Sylvia Kotting-UhlDIE GRÜNEN - Änderung des Atomgesetzes
Verehrte Frau Präsidentin! Liebe Kolleginnen und Kollegen! Die Atomgesetznovelle, die wir heute beschließen wollen, behandelt den Atommüll, das Gefährlichste und Langlebigste, was die Menschheit je produziert hat. Der Gesetzentwurf in seinen Buchstaben ist für uns als grüne Fraktion völlig in Ordnung; er ist ja auch relativ mager. Wir werden ihm zustimmen.
Die Differenzen liegen eher in dem, was dahintersteht: im Nationalen Entsorgungsprogramm. Deswegen haben sich auch alle bisherigen Rednerinnen und Redner darauf bezogen. Auch ich will das tun und mit Konrad anfangen. Ich finde es erfreulich und lobenswert, dass das BMUB sehr stark auf die Einwendungen eingegangen ist und – das erachte ich auch als einen Ausfluss der Arbeit der Endlagerkommission – auch die gesellschaftspolitischen Implikationen, die ein solches Endlager hat, sehr stark in den Vordergrund gerückt hat. Jetzt wird also davon Abstand genommen, als erste Priorität für die Asse- und Urenco-Abfälle, wie es noch im Entwurf des NaPro stand, die Option Konrad zu sehen. Dass dies in den Hintergrund gerückt ist, ist gut.
Aber immer noch ist im Hinblick auf Konrad ein Fehler zu finden – ich bitte, da nachzuarbeiten –: Im Nationalen Entsorgungsprogramm steht, der Stand von Wissenschaft und Technik sei für Konrad erst bei Ende der Betriebszeit nachzuweisen. Ich glaube, dass man damit den Menschen im Umfeld von Konrad das Leben mit dem Endlager noch ein Stück schwerer macht. Der Stand von Wissenschaft und Technik muss zu Beginn der Einlagerungsphase, also bei Inbetriebnahme von Konrad, nachgewiesen werden.
(Beifall beim BÜNDNIS 90/DIE GRÜNEN sowie bei Abgeordneten der LINKEN)
Herr Kanitz hat sehr deutlich ausgeführt – Sie hatten ja auch ein bisschen mehr Redezeit als ich –,
(Zuruf von der CDU/CSU: Das ist auch gut so!)
welche Aufgaben das NaPro uns in der Endlagerkommission stellt; deswegen will ich darauf nur relativ kurz eingehen.

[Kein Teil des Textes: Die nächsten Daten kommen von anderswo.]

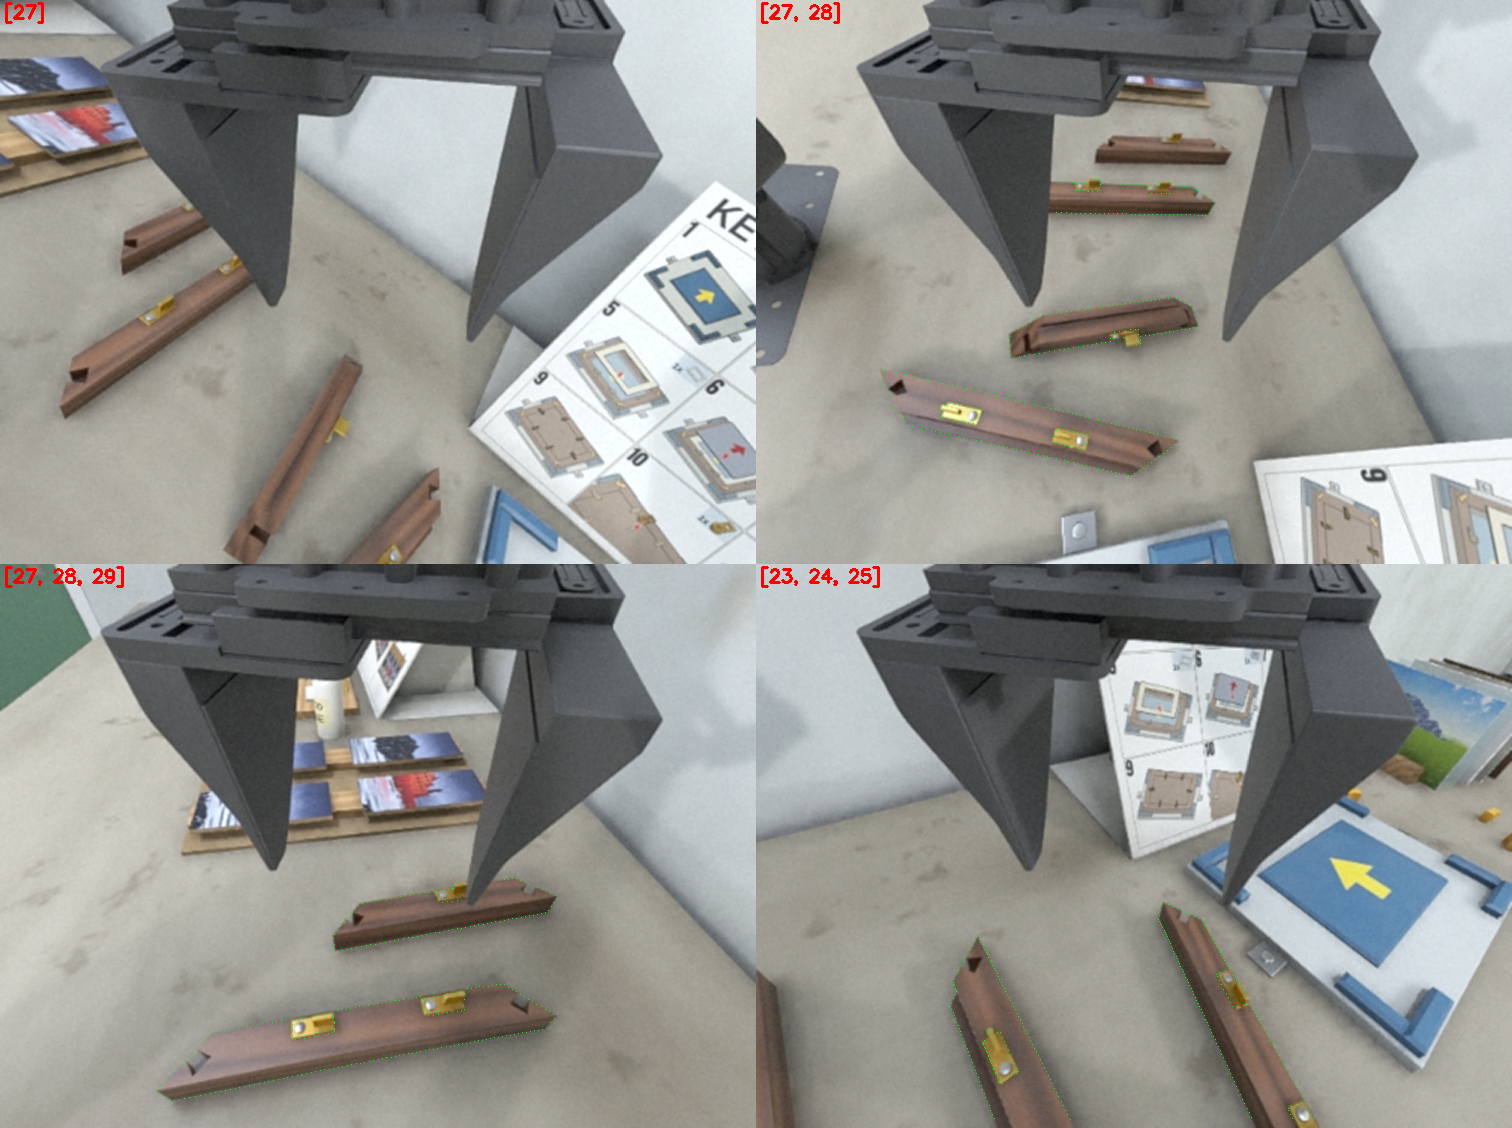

Frau Schwarzelühr-Sutter, für uns in der Endlagerkommission ist klar: Ja, wir geben gemäß dem Zeitplan – so haben wir es zumindest vor – einen Bericht ab. Das wird aber nicht, wie ursprünglich gedacht, ein wirklicher, vollkommener Abschluss- bzw. Endbericht sein, in dem wir alles darlegen, wie man das Verfahren zur Endlagersuche starten kann, sondern er wird bewusst „Bericht“ heißen, und es werden auch offene Fragen thematisiert. Die Frage, ob und gegebenenfalls unter welchen Bedingungen die Abfälle aus der Asse und von Urenco an demselben Standort eingelagert werden können – in zwei Endlager, die auf irgendeine Weise miteinander verbunden sind –, werden wir nicht beantworten können, sondern diese Frage wird ein Nachfolgegremium beantworten müssen.
Ein großer Fehler in dem NaPro ist auch die Regelung – Frau Bulling-Schröter hat es schon benannt – zum Eingangslager. Ich halte es für völlig untragbar, festzulegen, dass ein Eingangslager nach der Benennung des Standortes durch die Behörde und anschließendem Beschluss des Bundestages errichtet wird. Das wäre in der Tat ein Rückfall zum Prinzip „Gorleben“.
Nach der Genehmigung des Standortes kann das Eingangslager gebaut und in Betrieb genommen werden, nicht vorher. Ich bitte wirklich inständig: Lassen Sie uns einen solch absolut gravierenden Fehler nicht machen.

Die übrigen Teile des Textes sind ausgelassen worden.